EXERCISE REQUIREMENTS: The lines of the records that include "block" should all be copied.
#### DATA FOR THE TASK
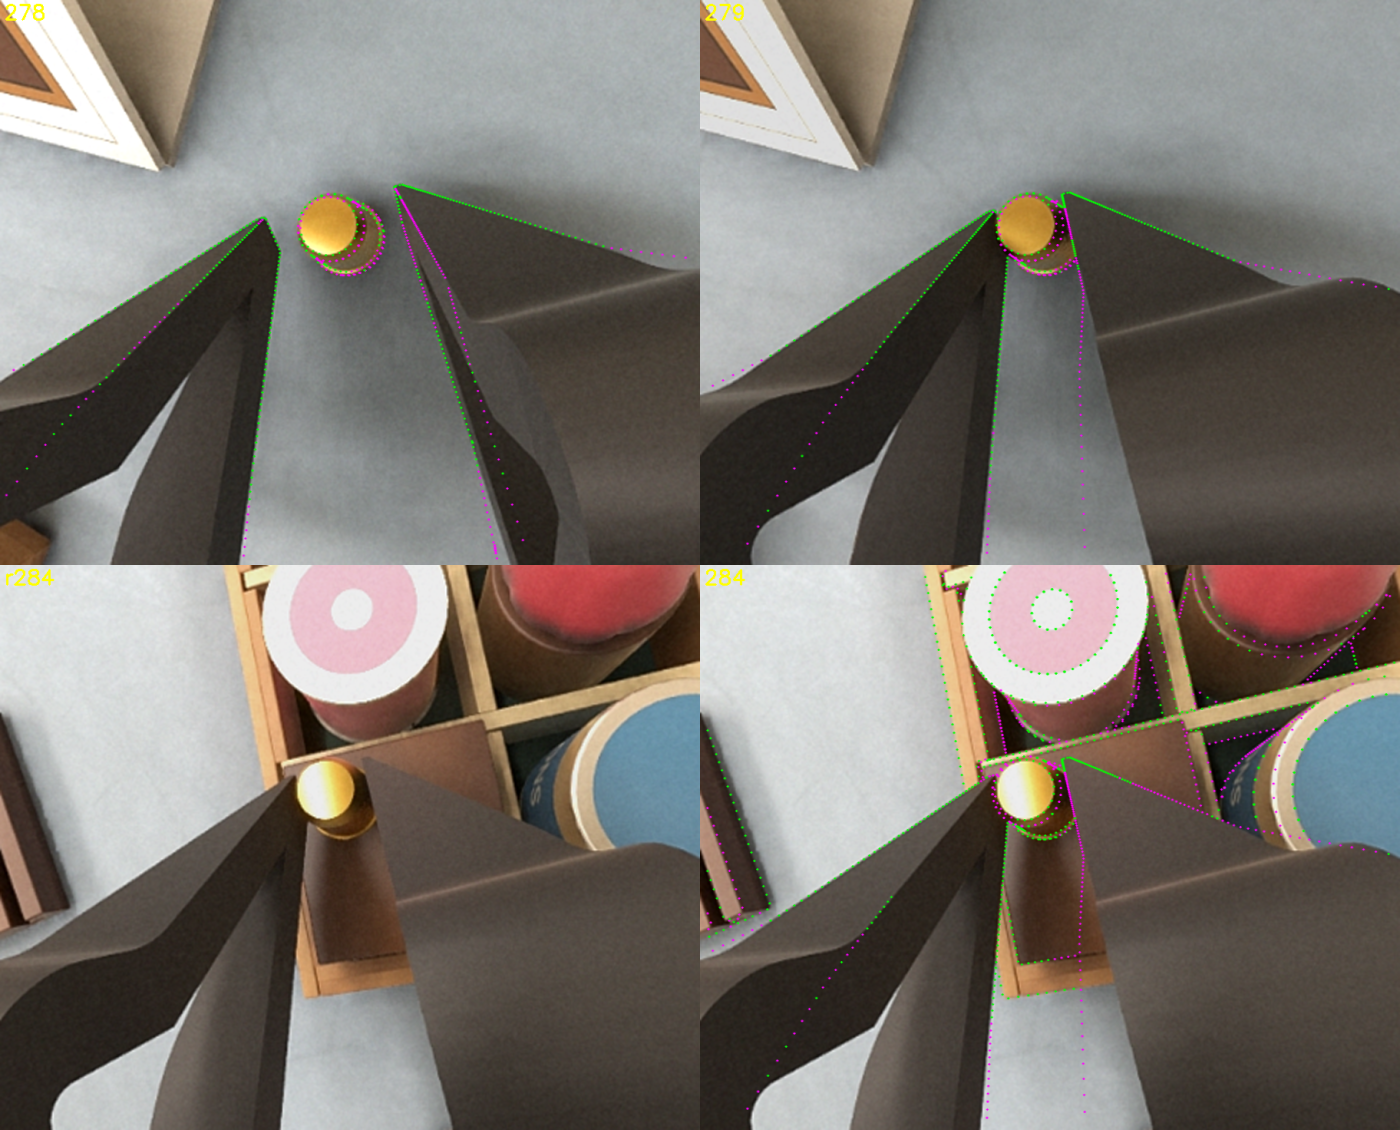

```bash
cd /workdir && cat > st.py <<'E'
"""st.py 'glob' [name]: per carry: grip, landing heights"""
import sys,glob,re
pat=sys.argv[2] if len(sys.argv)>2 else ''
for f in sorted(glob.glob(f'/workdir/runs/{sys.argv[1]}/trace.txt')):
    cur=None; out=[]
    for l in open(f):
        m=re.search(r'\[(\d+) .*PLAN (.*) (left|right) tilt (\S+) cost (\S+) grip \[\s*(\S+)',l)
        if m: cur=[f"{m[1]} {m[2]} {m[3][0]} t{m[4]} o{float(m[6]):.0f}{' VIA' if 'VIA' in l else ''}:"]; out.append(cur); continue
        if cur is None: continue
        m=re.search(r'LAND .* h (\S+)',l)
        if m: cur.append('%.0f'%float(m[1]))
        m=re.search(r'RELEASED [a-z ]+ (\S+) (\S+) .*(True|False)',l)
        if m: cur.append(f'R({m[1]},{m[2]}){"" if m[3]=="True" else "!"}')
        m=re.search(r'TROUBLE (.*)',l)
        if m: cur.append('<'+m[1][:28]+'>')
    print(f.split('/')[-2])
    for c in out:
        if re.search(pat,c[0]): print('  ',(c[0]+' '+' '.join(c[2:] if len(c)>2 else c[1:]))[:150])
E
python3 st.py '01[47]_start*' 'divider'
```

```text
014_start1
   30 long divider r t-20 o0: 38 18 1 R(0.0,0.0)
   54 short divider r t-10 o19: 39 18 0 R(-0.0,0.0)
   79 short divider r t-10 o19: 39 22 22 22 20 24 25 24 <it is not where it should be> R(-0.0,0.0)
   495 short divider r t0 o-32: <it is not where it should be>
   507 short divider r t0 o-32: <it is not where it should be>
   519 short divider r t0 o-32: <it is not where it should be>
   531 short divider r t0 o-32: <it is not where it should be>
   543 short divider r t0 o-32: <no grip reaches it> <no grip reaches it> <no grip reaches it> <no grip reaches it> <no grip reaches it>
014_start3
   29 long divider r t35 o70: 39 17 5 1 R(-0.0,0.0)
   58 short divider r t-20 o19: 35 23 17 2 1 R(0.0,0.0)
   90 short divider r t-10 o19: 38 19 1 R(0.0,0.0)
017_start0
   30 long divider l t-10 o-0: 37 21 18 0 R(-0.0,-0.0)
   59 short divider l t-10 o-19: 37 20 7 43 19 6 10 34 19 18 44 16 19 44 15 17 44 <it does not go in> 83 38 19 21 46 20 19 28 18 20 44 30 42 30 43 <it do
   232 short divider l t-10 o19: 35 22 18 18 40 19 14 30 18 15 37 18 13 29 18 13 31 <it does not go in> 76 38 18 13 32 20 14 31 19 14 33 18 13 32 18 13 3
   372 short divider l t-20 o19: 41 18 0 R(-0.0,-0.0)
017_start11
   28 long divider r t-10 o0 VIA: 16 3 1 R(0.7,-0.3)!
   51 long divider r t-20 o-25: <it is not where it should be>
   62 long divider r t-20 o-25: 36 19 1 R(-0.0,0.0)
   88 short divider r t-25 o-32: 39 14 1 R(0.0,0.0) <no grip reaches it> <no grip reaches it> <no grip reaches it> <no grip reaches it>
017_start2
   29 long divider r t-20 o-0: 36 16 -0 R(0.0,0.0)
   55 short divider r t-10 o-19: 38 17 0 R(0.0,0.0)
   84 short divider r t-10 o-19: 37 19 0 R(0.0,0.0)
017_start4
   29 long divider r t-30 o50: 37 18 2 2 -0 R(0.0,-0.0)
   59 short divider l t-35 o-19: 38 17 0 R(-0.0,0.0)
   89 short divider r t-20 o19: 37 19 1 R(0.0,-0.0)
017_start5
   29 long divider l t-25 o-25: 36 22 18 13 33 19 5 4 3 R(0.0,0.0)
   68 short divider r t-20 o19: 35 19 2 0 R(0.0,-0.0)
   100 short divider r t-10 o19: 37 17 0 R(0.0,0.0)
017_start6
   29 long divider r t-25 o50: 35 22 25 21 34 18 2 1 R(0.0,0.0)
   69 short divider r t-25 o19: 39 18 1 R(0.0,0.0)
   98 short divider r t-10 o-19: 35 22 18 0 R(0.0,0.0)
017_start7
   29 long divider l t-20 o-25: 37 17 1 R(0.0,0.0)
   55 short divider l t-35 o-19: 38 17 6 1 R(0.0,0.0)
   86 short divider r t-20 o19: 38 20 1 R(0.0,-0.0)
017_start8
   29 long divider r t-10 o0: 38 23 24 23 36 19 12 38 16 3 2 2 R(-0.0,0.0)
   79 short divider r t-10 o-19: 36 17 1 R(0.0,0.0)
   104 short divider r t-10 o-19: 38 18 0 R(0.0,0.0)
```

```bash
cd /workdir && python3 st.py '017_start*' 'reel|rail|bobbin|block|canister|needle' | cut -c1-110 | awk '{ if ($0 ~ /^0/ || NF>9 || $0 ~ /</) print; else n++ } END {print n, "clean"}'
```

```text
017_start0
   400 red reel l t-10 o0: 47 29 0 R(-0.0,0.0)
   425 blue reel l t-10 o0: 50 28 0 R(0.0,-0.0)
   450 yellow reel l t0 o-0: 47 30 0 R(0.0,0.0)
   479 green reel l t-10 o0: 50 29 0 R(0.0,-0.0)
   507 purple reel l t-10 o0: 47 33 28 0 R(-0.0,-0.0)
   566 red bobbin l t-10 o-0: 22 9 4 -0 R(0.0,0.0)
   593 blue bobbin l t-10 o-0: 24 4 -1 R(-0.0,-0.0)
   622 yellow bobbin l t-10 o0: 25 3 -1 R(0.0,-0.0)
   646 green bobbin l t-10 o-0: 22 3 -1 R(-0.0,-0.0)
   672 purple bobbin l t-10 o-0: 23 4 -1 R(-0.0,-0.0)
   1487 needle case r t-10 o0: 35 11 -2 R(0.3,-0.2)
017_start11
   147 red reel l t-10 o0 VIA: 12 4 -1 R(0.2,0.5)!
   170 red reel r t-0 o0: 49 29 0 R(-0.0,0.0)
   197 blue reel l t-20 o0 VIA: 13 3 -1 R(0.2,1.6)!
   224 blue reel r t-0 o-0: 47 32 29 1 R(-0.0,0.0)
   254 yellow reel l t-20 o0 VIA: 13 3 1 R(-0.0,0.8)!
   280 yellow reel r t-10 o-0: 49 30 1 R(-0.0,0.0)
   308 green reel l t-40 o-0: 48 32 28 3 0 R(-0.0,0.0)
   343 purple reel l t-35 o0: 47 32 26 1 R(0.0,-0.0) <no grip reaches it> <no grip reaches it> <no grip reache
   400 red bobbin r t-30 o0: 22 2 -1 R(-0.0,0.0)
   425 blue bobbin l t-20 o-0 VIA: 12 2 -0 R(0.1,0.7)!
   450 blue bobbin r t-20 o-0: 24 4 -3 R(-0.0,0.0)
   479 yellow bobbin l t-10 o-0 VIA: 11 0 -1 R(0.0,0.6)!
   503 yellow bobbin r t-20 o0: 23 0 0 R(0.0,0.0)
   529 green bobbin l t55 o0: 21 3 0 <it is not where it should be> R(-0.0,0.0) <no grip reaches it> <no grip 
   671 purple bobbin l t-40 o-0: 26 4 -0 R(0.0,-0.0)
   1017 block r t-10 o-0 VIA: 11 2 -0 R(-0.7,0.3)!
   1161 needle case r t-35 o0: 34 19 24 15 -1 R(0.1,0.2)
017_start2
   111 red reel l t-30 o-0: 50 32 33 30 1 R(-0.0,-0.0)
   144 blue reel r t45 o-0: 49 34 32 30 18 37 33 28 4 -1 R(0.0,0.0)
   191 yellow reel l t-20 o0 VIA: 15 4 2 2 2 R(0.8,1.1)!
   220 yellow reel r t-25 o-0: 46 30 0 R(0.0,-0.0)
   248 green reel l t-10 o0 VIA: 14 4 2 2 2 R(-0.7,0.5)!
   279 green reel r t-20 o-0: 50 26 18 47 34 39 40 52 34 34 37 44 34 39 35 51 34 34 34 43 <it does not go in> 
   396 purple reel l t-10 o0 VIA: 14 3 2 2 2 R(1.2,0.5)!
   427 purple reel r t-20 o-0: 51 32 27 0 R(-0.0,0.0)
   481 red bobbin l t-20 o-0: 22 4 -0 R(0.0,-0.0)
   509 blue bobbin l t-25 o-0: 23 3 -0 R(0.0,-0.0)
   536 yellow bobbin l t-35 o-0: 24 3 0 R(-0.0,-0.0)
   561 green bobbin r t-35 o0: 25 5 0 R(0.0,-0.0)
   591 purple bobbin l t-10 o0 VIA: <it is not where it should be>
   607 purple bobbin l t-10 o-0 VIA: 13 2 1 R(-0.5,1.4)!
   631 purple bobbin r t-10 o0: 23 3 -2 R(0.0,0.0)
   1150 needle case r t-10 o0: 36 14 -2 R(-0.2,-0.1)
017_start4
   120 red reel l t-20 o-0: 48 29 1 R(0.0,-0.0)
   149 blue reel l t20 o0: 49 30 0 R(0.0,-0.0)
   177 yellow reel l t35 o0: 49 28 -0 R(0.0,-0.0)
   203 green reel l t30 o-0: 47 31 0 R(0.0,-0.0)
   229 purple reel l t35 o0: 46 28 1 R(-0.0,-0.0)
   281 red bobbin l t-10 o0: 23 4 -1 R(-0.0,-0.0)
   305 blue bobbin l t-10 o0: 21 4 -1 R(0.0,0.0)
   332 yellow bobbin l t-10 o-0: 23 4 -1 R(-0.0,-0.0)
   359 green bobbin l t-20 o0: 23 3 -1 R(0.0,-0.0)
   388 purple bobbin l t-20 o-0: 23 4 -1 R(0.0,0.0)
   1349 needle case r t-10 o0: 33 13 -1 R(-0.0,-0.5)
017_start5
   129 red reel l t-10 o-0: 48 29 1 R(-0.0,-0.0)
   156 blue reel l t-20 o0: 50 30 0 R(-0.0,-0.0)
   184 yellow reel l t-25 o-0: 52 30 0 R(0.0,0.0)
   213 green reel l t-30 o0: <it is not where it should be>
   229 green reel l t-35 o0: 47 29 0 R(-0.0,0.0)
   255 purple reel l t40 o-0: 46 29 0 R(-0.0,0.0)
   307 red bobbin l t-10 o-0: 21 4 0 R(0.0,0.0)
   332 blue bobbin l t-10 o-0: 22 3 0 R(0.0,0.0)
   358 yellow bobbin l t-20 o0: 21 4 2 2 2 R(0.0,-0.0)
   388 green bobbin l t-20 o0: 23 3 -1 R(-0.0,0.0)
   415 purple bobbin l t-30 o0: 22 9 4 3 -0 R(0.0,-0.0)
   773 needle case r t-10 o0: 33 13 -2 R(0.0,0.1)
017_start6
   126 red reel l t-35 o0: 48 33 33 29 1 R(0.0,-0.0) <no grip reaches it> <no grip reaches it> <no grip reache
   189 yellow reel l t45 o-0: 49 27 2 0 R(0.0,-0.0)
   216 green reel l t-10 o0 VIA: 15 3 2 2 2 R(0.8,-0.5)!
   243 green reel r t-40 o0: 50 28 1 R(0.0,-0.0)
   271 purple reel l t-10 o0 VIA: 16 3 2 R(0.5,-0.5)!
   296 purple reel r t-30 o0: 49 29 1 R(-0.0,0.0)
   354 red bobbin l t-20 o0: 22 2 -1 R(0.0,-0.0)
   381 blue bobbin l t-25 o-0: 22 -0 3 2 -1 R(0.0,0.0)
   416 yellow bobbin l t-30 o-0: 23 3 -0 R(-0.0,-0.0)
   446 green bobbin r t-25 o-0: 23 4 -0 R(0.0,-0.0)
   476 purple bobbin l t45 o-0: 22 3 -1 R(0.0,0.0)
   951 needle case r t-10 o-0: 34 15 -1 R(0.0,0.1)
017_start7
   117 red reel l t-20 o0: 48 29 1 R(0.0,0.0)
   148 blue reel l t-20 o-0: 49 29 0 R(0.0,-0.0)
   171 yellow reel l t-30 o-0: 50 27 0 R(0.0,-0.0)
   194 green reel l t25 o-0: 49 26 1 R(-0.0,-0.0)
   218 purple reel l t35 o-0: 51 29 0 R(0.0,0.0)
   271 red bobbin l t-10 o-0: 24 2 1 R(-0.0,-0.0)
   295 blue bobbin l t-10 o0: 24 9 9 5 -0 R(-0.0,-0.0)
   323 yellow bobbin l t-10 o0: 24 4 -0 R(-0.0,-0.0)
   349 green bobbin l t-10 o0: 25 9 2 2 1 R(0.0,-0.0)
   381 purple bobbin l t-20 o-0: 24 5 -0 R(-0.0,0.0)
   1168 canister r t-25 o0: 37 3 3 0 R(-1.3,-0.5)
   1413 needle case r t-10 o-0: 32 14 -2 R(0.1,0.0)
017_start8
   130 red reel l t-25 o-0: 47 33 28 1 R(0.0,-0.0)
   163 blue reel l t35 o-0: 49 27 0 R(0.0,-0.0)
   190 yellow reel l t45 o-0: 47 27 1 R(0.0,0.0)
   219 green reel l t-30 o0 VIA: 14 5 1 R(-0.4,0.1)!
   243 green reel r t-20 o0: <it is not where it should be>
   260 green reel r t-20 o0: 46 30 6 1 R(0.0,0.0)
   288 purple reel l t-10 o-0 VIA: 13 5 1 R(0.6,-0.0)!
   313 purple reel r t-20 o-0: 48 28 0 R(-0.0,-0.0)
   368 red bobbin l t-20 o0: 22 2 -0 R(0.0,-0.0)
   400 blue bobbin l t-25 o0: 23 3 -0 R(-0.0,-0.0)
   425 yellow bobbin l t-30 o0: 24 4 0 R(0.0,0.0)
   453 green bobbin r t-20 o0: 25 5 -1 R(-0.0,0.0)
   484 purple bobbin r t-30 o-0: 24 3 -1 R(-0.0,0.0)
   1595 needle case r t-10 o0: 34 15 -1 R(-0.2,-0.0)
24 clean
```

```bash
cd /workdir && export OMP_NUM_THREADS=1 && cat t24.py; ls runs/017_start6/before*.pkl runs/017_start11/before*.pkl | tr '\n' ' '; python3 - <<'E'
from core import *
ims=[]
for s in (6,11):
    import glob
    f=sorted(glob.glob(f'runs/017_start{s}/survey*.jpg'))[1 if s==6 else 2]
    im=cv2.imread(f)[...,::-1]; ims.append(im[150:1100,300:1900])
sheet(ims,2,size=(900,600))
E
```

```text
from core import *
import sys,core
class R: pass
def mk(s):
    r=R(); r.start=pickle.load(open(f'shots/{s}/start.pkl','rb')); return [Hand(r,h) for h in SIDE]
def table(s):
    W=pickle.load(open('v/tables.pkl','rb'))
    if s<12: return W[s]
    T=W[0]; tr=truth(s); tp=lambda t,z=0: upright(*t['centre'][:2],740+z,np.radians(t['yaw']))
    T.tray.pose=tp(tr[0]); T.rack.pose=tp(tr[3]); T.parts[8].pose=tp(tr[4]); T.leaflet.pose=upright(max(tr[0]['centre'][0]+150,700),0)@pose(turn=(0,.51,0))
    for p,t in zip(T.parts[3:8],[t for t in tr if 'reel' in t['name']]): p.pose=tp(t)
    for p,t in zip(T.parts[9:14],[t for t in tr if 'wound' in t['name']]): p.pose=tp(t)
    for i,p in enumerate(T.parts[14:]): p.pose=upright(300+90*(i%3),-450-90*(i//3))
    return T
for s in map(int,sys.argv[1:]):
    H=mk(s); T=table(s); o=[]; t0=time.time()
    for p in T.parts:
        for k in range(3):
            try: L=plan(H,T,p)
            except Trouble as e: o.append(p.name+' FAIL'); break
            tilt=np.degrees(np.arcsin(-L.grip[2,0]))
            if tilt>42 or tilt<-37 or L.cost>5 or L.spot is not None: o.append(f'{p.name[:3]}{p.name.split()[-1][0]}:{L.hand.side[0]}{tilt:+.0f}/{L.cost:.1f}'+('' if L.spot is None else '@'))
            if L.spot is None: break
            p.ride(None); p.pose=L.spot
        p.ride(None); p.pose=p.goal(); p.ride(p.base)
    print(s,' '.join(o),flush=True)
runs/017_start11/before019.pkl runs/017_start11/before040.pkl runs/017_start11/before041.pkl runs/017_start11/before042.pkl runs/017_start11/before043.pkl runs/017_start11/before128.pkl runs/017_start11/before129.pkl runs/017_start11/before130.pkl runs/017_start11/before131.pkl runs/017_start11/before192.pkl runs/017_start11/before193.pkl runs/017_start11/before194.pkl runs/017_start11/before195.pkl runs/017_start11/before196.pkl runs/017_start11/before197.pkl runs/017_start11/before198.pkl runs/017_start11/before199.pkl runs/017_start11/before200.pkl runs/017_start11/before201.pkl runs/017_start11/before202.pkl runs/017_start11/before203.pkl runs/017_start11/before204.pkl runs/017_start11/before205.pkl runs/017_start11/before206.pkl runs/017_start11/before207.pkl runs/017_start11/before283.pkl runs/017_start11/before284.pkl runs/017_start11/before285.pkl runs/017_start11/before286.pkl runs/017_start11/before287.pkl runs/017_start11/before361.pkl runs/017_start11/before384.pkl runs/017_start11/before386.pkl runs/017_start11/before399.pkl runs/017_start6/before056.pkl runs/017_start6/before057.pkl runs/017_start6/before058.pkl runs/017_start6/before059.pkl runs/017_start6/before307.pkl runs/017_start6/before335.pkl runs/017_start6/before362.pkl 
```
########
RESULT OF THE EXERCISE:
cd /workdir && python3 st.py '017_start*' 'reel|rail|bobbin|block|canister|needle' | cut -c1-110 | awk '{ if ($0 ~ /^0/ || NF>9 || $0 ~ /</) print; else n++ } END {print n, "clean"}'
   1017 block r t-10 o-0 VIA: 11 2 -0 R(-0.7,0.3)!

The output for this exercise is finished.